第54話_魔具テル
俺は気恥ずかしくなり、再び話題を変える。
「ところで、このピンブローチって電話みたいですね」
「電話、そうだな。
通信専用の魔具だ。
ネル爺が作ったのだが、たしか『テル』と呼んでいたな」
「ネル爺?」
俺は初めて聞く名を口にする。
「うむ、我が街トリコの隣の街を統治する賢者だ」
俺は他にも街があることを初めて知る。
ここ以外の場所はどんな所なのだろうかと思いを巡らせるが、妖狐さんはそそくさと通信専用魔具『テル』の話に戻ってしまう。
「テルの石に一度触れれば通話、二度触れればスピーカー、三度触れれば立体映像になる。

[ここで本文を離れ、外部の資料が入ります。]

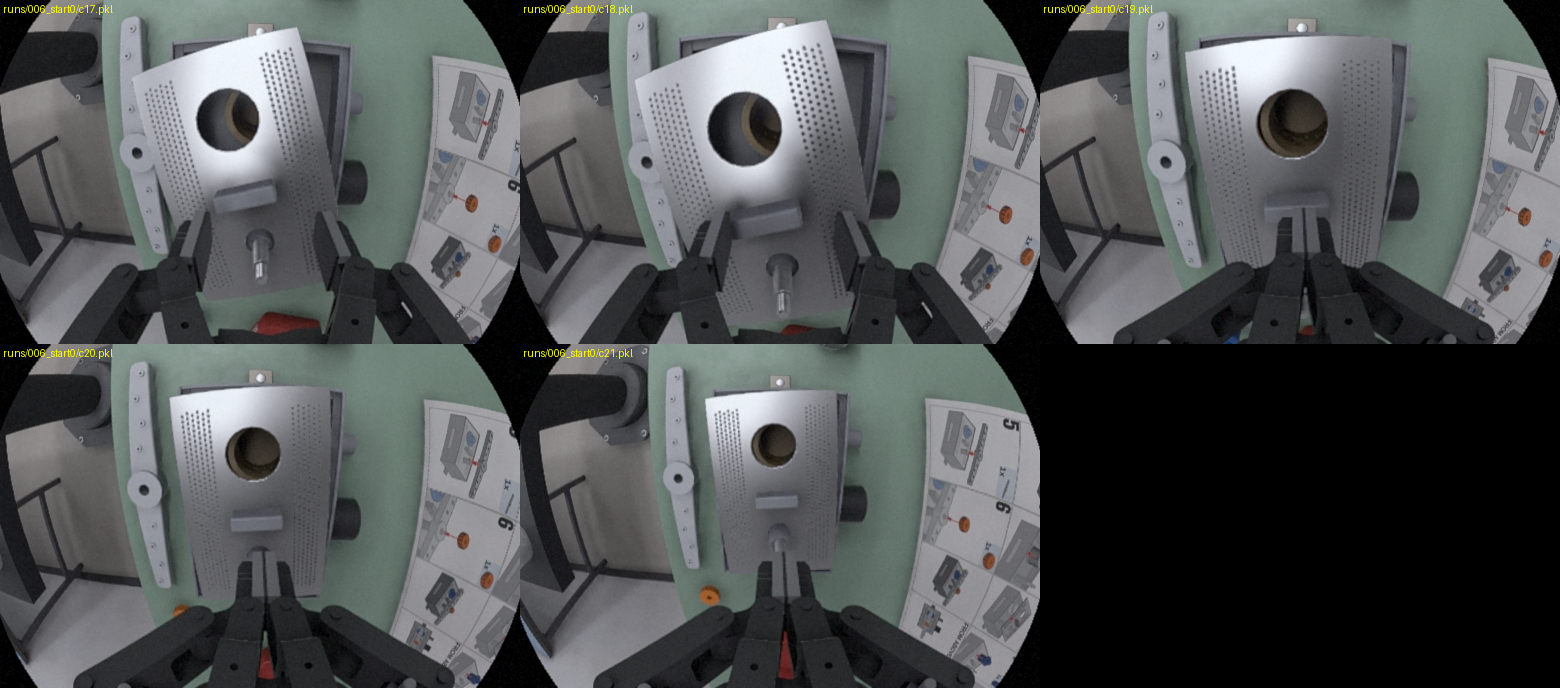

石ではないところを長く触れば連絡を拒否することもできる。
それと、手紙……現代的に言えばメールか。
通話していない時に石に長く触れれば、そのやり取りもできる」
「優れものですね!」
と言いつつ、俺は使い方の半分程度しか理解していない。
「うむ。
しかし、誰彼なしに連絡が取れるわけではない。
事前に通信の許可が要る。
「いや、本当に便利ですね!」
「では、そのピンブローチ型のテルはユージンにやろう。
使いこなすがいい」
おっと、使いこなせる気が全然しない。
「あ、ありがとうございます!」
困ったな……という雰囲気をフーに勘付かれ、フーがコソッと俺にささやく。
「私、全部覚えたから、分からなくなったら聞いてね」
頼りになる妹!
兄の威厳はゼロです。
「ねぇ、ばあば!
オレもテル欲しいぃ〜!」
「あ、私も〜!」
ソラとフーも通信魔具のテルが欲しいと騒ぎだした。
妖狐さん、どうするのかな?
……と思って様子を見ていると……
「うむ。
二人にもやろう!」
「「やったー!!」」
って、快諾か!!
ばあば甘いな!
でも二人に使い方教えてもらえそうだし、ちょうどいいかな。
でもこれって、若者に機械の使い方を教えてもらう悲しい中年だ。
いや、それは嫌だな!
ならば、ここは……
「一緒に頑張ろうな!」
俺の謎の声がけに、ソラとフーは「うん」とも「ううん」とも言えない返事をする。
妖狐さんだけが笑っている。
そうこうしているうちに、辺りが薄っすら明るくなる。
出口が近付いてきたようだ。
目の前の黒幕が取り払われれば、そこは俺たちが滞在させてもらっているシルバーフォックスだった。
久しぶりな気がして、少し懐かしい気持ちだ。
「お帰りなさいませ。
皆様、お疲れ様でございます」
「ルックルさーん!
ただいまー!」
「ルックルさん!
お腹空いたー!!」
出迎えてくれたのは、執事のルックルさんだった。
ソラとフーは彼に近寄り、昼食のおねだりをしている。
「ふふ、それでは、お昼に致しましょうかね」
ルックルさんの柔らかい笑みと共に俺たちは室内へ足を運ぶ。